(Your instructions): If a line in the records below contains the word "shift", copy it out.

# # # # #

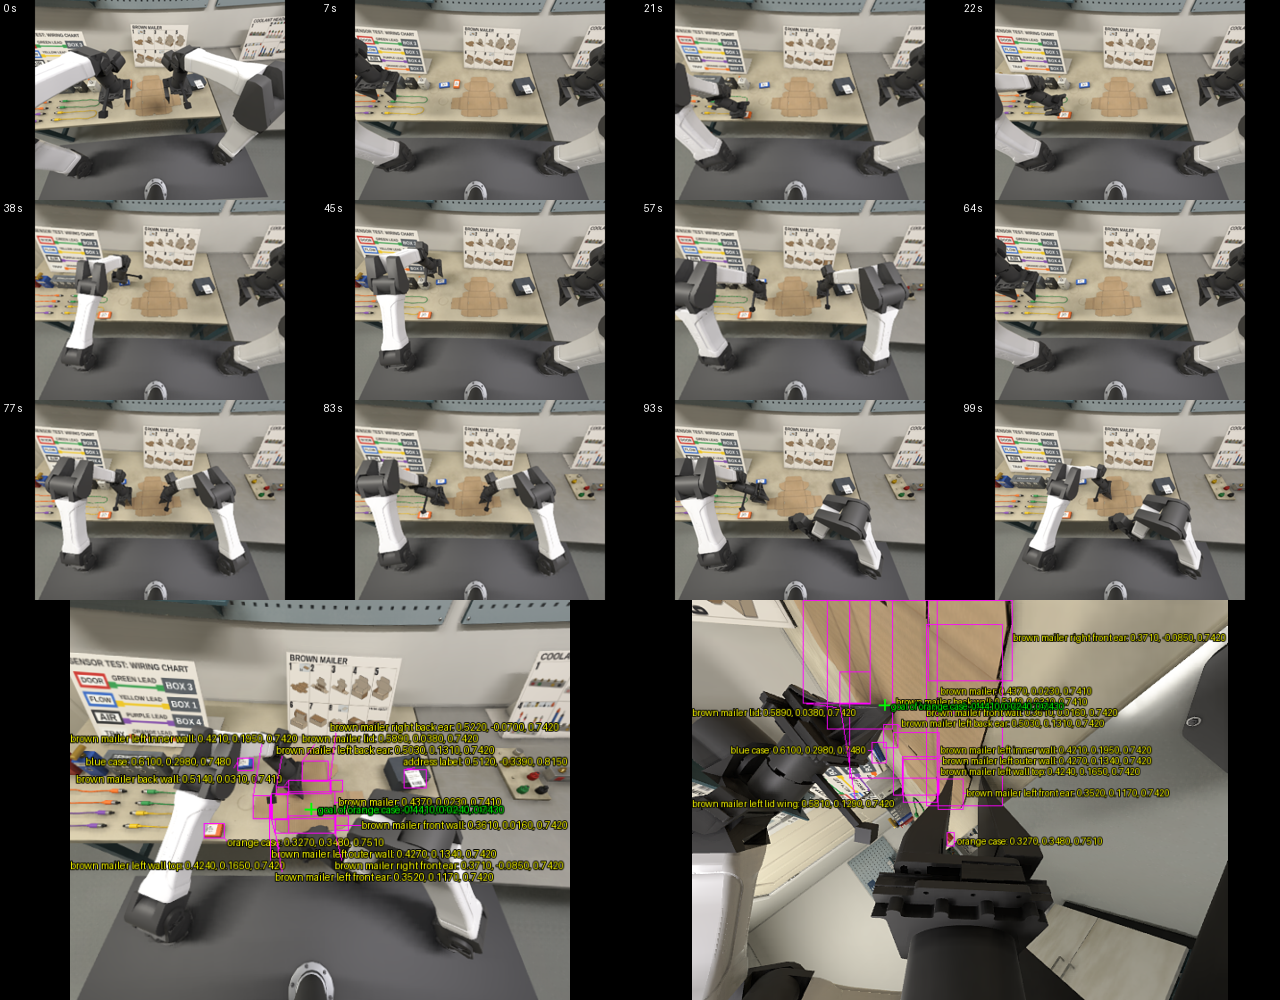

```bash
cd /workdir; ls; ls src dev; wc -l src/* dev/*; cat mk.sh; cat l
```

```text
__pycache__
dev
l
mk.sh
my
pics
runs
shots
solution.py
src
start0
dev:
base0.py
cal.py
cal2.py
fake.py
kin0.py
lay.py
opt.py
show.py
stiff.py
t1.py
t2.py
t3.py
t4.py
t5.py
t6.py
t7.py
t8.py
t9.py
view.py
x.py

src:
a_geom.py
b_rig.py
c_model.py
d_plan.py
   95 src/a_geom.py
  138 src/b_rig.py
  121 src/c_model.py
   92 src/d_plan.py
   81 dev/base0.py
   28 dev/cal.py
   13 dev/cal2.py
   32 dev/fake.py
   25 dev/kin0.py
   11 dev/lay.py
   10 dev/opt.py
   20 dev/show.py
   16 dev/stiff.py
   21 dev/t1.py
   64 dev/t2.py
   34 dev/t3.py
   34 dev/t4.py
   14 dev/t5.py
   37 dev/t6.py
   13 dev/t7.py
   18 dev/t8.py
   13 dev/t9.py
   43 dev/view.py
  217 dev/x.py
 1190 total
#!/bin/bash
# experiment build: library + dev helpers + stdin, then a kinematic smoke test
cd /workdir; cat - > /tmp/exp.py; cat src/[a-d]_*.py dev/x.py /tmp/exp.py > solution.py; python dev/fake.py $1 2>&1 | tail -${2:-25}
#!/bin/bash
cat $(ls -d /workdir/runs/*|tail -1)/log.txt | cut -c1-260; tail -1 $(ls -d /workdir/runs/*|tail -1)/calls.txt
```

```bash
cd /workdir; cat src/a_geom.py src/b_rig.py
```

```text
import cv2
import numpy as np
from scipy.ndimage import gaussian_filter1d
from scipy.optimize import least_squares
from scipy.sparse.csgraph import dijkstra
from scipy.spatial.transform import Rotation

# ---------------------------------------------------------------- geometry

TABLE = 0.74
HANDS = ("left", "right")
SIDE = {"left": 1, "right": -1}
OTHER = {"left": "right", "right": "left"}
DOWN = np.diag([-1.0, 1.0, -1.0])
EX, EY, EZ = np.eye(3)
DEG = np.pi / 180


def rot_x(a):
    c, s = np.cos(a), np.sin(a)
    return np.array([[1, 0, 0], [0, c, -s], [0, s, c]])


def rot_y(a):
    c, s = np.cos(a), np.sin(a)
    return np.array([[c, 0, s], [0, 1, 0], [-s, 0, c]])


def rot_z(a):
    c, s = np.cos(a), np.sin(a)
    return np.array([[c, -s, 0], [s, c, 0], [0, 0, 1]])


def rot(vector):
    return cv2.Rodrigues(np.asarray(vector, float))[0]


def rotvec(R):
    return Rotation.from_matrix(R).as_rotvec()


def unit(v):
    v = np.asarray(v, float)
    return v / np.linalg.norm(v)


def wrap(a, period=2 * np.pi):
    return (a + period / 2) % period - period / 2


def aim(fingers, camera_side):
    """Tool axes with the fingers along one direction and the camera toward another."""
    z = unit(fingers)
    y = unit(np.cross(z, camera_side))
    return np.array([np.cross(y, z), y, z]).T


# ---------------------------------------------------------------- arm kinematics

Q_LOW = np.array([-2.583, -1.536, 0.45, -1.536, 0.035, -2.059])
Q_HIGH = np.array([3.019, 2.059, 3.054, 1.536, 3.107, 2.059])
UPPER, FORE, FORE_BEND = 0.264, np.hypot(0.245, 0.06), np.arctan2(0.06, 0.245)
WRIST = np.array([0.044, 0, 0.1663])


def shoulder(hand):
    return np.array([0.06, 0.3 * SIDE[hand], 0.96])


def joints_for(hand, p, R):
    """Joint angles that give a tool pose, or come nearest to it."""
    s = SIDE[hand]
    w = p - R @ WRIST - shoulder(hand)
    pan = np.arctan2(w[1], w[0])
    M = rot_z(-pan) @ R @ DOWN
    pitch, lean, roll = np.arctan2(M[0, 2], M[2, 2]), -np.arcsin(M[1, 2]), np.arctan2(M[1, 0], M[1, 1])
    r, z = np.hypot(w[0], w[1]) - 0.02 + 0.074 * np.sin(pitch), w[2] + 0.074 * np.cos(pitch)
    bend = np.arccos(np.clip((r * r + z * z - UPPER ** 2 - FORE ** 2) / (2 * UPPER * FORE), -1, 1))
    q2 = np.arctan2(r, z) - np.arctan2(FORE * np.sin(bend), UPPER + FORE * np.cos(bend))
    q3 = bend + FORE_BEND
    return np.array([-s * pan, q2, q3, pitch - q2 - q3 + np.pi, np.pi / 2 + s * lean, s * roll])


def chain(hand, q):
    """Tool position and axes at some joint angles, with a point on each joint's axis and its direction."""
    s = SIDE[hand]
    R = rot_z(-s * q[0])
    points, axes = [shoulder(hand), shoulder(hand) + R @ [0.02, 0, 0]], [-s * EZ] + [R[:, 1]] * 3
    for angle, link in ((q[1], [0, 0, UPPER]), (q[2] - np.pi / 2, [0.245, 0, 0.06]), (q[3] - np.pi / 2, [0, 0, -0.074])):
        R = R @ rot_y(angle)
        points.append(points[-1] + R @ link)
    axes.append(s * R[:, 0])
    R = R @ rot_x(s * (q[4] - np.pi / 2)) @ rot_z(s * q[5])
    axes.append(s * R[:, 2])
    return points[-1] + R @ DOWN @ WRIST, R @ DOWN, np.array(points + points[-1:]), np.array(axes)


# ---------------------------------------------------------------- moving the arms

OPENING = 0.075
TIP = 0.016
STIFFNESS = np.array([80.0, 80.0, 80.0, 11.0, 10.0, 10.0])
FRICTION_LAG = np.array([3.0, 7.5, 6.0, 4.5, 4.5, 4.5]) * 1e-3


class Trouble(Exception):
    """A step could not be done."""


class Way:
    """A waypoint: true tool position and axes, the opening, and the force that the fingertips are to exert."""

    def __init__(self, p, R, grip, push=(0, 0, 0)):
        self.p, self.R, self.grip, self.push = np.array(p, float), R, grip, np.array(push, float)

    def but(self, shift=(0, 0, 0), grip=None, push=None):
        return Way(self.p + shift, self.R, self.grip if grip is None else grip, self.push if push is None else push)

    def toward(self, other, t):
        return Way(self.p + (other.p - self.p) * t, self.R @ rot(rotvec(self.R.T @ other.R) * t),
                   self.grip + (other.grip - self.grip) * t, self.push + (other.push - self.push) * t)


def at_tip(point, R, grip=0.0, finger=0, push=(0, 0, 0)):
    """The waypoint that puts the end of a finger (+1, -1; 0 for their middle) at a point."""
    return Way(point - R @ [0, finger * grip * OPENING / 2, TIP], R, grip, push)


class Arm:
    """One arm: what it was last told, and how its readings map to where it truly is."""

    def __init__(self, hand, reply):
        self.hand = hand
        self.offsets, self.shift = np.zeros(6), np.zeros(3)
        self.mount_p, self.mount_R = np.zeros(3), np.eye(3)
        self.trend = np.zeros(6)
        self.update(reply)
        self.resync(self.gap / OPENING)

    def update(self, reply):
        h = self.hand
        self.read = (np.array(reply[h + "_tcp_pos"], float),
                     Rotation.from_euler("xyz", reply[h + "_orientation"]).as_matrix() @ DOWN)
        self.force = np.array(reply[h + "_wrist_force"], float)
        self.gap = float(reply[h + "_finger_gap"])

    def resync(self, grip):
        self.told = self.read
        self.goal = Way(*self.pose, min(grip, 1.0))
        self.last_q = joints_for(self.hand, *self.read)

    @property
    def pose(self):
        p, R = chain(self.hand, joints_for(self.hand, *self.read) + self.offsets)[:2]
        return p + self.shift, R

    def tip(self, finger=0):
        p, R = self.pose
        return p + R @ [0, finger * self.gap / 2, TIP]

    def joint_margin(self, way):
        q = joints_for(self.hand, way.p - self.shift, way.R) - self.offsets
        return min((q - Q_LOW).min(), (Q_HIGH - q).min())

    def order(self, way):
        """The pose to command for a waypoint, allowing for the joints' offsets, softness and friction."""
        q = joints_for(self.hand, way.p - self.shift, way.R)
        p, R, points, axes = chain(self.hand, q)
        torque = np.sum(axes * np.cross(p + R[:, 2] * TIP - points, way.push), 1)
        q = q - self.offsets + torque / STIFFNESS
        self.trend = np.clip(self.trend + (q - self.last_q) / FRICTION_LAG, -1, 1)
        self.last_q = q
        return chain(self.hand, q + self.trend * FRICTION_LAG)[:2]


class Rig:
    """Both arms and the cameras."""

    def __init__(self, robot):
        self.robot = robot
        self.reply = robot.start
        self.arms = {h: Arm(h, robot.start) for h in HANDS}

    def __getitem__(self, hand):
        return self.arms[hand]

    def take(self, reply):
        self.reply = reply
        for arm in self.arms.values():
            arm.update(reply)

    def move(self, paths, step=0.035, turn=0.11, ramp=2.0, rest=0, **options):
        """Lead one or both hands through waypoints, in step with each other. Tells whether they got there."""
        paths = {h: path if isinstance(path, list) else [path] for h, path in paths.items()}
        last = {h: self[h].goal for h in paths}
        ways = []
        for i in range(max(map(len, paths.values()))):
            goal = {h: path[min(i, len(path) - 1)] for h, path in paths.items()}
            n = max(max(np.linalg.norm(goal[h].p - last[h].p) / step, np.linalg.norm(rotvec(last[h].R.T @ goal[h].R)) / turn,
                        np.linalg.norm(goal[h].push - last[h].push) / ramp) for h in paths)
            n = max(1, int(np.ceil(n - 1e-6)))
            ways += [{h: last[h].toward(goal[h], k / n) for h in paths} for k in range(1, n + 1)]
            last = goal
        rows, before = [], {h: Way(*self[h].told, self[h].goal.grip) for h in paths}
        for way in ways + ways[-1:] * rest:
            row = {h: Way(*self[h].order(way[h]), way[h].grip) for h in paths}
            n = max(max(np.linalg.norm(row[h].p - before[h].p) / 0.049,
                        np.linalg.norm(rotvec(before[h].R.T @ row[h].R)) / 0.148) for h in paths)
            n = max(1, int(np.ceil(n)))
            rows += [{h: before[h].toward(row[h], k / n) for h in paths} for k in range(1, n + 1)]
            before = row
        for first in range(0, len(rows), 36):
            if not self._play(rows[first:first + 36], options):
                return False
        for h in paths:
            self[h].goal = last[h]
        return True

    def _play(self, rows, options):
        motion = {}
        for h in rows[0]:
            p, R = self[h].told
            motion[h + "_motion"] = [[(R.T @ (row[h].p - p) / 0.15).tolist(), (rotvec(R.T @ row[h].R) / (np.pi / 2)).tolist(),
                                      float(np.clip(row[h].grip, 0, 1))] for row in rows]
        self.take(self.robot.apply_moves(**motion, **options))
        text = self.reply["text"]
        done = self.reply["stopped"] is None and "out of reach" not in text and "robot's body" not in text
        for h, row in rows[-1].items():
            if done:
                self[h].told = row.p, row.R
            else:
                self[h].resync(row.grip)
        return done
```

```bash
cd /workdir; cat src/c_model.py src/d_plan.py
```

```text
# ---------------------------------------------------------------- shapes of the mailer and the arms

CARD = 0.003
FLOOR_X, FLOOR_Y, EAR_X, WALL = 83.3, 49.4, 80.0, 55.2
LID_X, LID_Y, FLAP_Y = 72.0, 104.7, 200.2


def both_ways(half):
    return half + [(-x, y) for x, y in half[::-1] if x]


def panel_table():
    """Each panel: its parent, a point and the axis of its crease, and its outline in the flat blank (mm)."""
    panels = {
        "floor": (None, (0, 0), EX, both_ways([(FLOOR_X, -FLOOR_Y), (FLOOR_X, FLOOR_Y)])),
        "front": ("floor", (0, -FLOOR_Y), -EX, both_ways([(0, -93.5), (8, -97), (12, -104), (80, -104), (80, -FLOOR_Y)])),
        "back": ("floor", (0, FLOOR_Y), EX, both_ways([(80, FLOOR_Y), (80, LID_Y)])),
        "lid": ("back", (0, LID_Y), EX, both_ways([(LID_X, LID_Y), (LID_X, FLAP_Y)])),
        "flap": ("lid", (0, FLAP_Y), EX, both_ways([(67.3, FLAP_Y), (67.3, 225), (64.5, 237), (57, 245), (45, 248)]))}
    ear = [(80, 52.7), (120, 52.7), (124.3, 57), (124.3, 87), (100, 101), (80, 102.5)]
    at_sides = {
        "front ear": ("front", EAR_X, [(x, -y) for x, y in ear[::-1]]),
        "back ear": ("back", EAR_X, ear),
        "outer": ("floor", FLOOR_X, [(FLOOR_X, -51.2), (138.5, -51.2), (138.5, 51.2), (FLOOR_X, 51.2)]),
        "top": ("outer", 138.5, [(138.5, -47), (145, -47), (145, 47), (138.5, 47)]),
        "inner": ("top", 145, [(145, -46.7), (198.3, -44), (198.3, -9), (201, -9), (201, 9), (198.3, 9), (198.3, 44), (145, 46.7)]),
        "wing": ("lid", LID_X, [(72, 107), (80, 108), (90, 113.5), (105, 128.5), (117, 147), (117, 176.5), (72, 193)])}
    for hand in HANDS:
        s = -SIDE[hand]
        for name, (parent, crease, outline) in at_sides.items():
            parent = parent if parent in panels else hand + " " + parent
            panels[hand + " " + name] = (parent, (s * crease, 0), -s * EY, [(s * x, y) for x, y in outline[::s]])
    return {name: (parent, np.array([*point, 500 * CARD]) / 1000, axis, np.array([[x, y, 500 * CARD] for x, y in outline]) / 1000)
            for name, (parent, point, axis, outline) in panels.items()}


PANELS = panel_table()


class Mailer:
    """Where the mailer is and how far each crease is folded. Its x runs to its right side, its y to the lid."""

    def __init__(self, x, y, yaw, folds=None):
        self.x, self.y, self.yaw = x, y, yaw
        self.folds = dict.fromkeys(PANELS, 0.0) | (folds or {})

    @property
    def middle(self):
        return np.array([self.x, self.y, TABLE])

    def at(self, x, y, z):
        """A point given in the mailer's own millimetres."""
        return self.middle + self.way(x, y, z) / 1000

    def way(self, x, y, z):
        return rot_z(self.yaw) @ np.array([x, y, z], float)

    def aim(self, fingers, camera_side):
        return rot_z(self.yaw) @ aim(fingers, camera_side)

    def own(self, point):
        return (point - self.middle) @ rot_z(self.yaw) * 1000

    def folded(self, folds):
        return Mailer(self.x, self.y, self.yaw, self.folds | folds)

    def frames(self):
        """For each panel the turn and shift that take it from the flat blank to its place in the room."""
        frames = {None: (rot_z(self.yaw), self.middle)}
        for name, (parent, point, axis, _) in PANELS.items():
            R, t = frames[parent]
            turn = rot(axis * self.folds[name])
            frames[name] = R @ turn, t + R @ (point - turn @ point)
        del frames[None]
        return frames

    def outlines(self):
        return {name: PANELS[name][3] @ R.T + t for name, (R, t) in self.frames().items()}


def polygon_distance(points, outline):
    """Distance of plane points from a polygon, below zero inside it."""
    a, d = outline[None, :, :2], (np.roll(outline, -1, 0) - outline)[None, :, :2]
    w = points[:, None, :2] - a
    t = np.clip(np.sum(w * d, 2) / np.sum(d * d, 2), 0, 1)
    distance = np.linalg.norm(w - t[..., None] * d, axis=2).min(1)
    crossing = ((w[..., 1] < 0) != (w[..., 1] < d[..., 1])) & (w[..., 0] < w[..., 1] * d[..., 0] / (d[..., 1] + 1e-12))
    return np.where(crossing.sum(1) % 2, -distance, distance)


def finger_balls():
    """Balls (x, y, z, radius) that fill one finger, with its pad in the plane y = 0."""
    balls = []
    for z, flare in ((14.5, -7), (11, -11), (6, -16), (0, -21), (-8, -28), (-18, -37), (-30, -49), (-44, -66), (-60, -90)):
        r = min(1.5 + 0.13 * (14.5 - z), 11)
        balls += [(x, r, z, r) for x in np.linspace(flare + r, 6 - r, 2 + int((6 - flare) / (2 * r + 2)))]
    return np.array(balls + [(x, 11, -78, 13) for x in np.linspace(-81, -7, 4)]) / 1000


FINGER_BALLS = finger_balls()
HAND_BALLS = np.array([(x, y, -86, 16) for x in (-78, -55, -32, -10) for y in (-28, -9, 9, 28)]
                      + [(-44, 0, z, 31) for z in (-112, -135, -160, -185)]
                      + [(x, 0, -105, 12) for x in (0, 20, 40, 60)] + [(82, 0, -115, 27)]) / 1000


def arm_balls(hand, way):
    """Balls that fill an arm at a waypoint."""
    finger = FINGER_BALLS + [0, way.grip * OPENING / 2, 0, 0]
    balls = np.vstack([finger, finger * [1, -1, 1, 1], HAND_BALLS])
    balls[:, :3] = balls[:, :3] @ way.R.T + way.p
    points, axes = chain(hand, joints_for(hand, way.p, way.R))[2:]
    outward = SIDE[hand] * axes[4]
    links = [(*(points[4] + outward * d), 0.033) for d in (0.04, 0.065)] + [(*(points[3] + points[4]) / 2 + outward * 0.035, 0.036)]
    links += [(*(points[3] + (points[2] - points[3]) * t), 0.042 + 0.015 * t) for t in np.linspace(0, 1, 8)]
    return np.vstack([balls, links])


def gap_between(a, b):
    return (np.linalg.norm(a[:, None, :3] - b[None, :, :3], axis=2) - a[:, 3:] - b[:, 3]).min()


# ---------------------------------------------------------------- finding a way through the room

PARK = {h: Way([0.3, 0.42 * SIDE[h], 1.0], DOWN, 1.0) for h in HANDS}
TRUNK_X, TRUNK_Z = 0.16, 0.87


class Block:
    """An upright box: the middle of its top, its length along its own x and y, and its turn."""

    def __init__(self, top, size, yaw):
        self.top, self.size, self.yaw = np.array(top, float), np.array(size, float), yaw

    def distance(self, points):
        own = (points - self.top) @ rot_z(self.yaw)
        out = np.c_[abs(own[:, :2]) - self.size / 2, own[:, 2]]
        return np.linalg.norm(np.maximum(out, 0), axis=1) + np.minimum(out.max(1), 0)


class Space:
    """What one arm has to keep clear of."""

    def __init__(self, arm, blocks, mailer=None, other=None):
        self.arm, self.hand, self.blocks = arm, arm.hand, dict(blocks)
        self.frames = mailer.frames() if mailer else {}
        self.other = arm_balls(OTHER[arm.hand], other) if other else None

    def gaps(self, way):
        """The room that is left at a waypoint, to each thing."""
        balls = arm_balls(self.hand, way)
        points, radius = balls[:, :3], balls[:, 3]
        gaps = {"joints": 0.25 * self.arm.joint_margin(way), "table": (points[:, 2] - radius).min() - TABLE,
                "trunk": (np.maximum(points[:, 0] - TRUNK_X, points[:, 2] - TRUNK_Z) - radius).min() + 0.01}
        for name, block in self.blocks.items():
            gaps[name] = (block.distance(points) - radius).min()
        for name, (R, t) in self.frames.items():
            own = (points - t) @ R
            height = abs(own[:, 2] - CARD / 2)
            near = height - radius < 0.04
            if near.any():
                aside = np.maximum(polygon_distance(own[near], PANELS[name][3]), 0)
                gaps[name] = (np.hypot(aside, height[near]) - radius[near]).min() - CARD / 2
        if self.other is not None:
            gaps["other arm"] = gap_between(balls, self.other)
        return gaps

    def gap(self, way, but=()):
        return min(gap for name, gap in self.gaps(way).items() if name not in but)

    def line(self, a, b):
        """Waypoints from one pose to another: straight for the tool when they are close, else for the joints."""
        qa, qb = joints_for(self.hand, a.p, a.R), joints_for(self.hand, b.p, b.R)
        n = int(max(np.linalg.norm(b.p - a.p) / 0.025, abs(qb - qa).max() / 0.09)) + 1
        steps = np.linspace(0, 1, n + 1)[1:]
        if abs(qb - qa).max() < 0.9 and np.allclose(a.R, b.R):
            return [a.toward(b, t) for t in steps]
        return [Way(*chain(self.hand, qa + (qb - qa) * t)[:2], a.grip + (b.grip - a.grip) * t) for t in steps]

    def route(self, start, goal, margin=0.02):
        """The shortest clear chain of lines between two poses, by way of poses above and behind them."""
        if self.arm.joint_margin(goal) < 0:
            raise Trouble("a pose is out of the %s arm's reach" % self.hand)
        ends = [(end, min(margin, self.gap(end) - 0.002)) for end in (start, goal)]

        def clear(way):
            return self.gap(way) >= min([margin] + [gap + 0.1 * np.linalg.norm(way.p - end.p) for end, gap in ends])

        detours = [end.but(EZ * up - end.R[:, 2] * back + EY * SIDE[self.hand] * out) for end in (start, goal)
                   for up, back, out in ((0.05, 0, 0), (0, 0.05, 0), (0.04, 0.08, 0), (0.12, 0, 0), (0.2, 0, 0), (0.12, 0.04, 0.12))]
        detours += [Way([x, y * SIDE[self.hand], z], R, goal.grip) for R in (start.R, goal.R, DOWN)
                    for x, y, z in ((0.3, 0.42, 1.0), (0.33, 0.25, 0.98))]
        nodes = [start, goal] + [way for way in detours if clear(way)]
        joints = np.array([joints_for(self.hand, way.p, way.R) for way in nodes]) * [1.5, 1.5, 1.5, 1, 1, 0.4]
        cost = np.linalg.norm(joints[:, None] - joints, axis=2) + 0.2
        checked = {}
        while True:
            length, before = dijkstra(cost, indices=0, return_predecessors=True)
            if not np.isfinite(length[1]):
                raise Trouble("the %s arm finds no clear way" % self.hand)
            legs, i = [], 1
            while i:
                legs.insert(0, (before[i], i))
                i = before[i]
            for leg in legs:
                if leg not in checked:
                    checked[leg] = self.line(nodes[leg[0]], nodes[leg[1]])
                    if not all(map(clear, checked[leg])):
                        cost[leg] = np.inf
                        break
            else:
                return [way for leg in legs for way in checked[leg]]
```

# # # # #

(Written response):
    def but(self, shift=(0, 0, 0), grip=None, push=None):
        return Way(self.p + shift, self.R, self.grip if grip is None else grip, self.push if push is None else push)
        self.offsets, self.shift = np.zeros(6), np.zeros(3)
        return p + self.shift, R
        q = joints_for(self.hand, way.p - self.shift, way.R) - self.offsets
        q = joints_for(self.hand, way.p - self.shift, way.R)
        """For each panel the turn and shift that take it from the flat blank to its place in the room."""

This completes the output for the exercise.